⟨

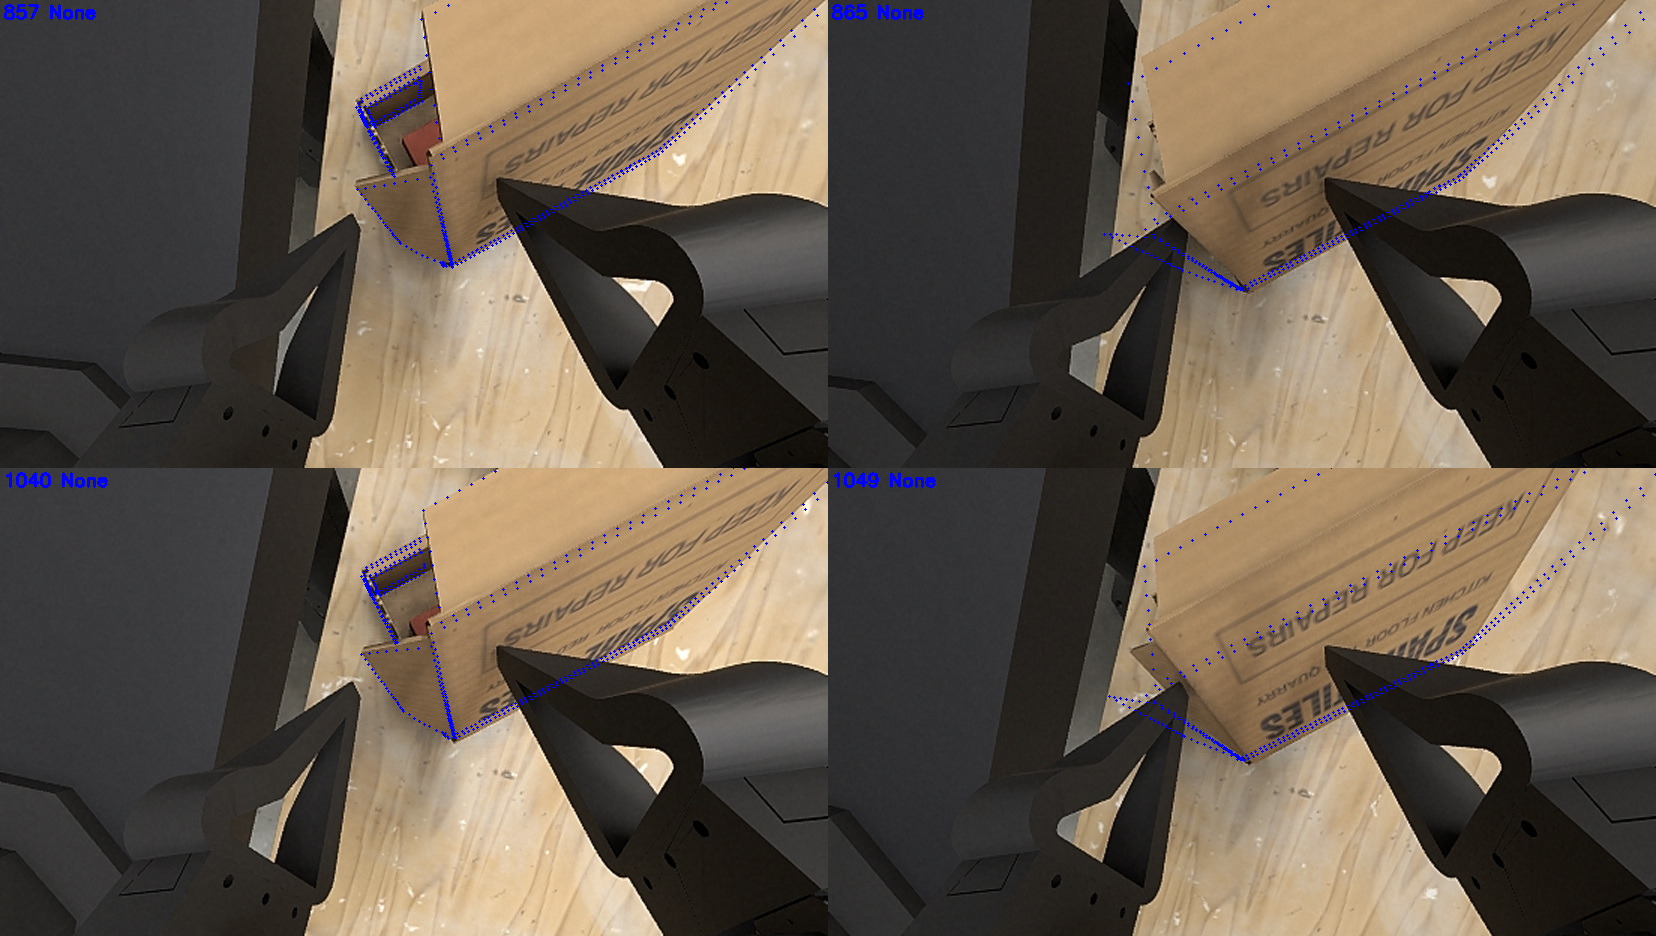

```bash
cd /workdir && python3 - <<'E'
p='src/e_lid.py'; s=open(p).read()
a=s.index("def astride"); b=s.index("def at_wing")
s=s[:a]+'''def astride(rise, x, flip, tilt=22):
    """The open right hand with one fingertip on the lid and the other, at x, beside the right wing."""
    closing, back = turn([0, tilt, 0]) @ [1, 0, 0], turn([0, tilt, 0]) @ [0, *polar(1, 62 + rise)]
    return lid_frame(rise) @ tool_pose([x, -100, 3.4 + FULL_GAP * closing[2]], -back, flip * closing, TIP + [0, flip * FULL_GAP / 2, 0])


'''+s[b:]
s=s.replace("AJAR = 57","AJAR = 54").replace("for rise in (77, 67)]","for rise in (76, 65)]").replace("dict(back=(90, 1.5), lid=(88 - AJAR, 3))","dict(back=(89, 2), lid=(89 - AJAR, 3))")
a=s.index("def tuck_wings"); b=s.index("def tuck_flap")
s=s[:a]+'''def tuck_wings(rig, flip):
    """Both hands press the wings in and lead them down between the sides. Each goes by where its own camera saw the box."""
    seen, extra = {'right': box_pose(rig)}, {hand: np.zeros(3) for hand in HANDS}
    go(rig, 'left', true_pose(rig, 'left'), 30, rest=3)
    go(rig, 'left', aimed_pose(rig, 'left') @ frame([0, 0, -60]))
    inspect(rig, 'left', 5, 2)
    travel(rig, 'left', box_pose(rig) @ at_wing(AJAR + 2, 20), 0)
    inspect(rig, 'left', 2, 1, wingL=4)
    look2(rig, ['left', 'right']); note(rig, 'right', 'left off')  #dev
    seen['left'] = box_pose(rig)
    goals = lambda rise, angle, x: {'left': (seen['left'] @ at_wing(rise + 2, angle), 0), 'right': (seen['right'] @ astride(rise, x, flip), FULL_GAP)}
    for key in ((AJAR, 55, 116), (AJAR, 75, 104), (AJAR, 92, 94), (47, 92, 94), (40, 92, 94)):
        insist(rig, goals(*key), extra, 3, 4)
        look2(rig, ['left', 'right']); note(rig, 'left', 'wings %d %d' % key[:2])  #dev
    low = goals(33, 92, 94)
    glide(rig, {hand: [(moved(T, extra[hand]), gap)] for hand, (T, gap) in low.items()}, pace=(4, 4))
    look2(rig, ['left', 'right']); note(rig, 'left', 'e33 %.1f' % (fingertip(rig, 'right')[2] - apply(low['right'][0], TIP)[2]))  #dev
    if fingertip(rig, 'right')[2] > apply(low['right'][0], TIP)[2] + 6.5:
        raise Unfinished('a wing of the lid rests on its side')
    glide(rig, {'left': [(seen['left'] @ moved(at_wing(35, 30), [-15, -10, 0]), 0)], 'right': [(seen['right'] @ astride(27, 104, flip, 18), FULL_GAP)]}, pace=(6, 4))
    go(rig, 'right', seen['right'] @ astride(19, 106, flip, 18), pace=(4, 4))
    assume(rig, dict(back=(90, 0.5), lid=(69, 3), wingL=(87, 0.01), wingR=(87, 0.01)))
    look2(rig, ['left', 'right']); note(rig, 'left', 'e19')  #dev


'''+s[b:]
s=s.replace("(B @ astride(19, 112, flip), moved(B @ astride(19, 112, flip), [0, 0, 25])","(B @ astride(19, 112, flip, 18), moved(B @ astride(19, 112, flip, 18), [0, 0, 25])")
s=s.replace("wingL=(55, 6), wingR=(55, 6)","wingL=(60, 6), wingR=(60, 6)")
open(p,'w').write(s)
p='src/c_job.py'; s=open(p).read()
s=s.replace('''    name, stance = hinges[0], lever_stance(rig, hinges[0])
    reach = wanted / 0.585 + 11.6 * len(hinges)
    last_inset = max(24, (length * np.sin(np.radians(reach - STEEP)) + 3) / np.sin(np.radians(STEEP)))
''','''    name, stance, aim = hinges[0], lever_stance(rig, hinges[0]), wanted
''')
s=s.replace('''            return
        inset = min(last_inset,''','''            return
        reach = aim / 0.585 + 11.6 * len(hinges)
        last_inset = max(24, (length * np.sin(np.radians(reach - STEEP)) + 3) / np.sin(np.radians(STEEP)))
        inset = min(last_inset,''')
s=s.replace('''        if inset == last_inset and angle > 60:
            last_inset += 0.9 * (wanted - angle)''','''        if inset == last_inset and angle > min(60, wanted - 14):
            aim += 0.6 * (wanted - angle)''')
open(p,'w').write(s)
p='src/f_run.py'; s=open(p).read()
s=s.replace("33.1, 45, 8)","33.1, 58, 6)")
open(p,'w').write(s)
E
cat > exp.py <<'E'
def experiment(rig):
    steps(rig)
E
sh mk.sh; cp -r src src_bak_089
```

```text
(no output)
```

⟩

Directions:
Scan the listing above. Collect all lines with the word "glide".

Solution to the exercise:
    glide(rig, {hand: [(moved(T, extra[hand]), gap)] for hand, (T, gap) in low.items()}, pace=(4, 4))
    glide(rig, {'left': [(seen['left'] @ moved(at_wing(35, 30), [-15, -10, 0]), 0)], 'right': [(seen['right'] @ astride(27, 104, flip, 18), FULL_GAP)]}, pace=(6, 4))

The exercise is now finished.